Critical thinking an essential tool, especially when talking about complex issues like religions. Here is a sketch of what I mean by that.
The rubbery bedrock of belief
Knowing is hard work. We “know” when we can express good reasons for believing.
Opinion is not knowledge: thinking you know doesn’t mean you know.
Believing in something that happens to be true is not knowing. Believing in true things for bad reasons makes you right, in a trivial sense, but it doesn’t mean that you know what you are talking about.
Everyone has a right to their opinion. But opinions deserve little respect if they are not supported with solid evidence and good arguments.
Blind trust – like censorship – kills autonomy. If you can’t or won’t check what people and sources tell you, then you are open to lies and manipulation.
Trust is earned. You can’t trust if you can’t assess what you are told.
Ignorance becomes a structural problem in societies where people are not taught how to think critically.
Every point has a point-of-view, but not every point-of-view is distorted.
Everything is not relative: some claims are stronger than others. Some “knowledge” is more firm and some less. It is your job to find out which is which.
Faith can make you strong. Faith can make you a better person. Faith can get you to a better afterlife (depending on which religion you follow and whether you follow it well). But faith is not a trustworthy path to knowledge about what is going on in this world.
The basics
Primary sources are those from a group, period or context that you are looking into. Examples: religious texts and rituals, historical documents, archaeological materials, peer-reviewed scientific research articles, eye-witness accounts, government statistics, raw data, trustworthy photographs / videos of events. By definition, primary sources are raw materials that require processing
Secondary sources are the results of research about a topic. Examples: books & articles about a religion, an historical period or a scientific issue; expert opinions (talking heads); journalism; reference works (encyclopedias etc.), most websites. By definition, secondary sources are interpretations of primary sources. They have to be assessed critically.
Knowledge is justified true belief: believing something that is true and believing it for good reasons. This quickly gets complicated, because we can be mistaken about we think are good reasons. All we can do is keep looking deeper, recognizing that knowledge is always relative, always open to correction. New evidence can appear at any moment to change what we think we know.
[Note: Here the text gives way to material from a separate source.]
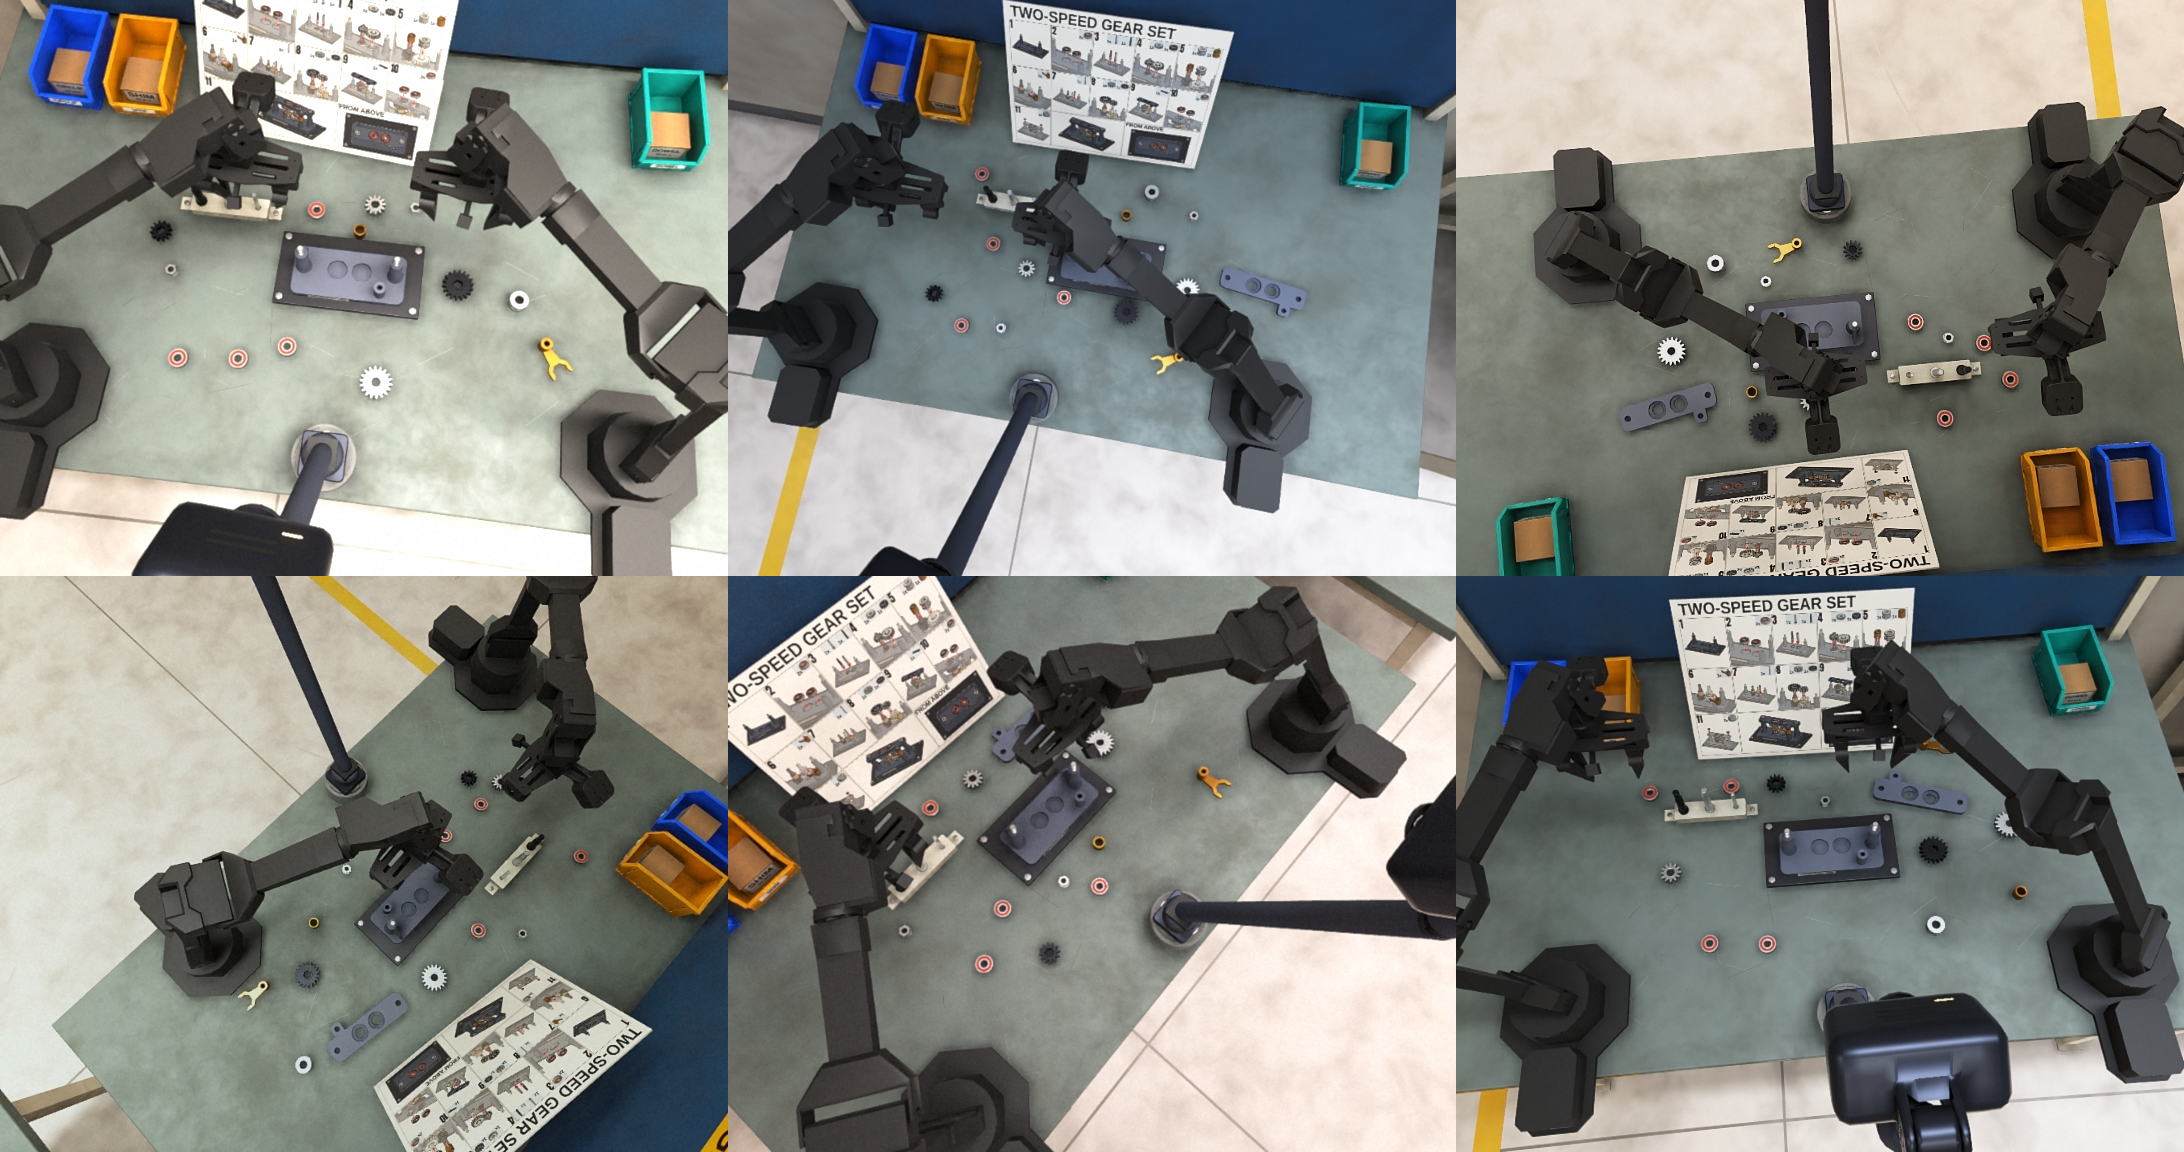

Justification happens with accepted reasons for believing that claims are true: support, evidence, proof etc. Conceptions of justification vary by cultural, religious, historical and social contexts. Most information we receive appeals to various types of justification: we need to assess these criteria as well as the information itself. Religions have an extremely wide range of justifications (Revelation, Scripture, tradition, statements of leaders, intuition, mystical experience, dreams and visions, miracles, divination techniques like tarot cards or reading “signs” in the world, pure faith etc.). Science works because it has a very narrow range of justification, based on scientific method and peer review. (Both these aspects of science have been weakened by corporatization and politicization in recent decades, which adds to the challenges of informational self-defense).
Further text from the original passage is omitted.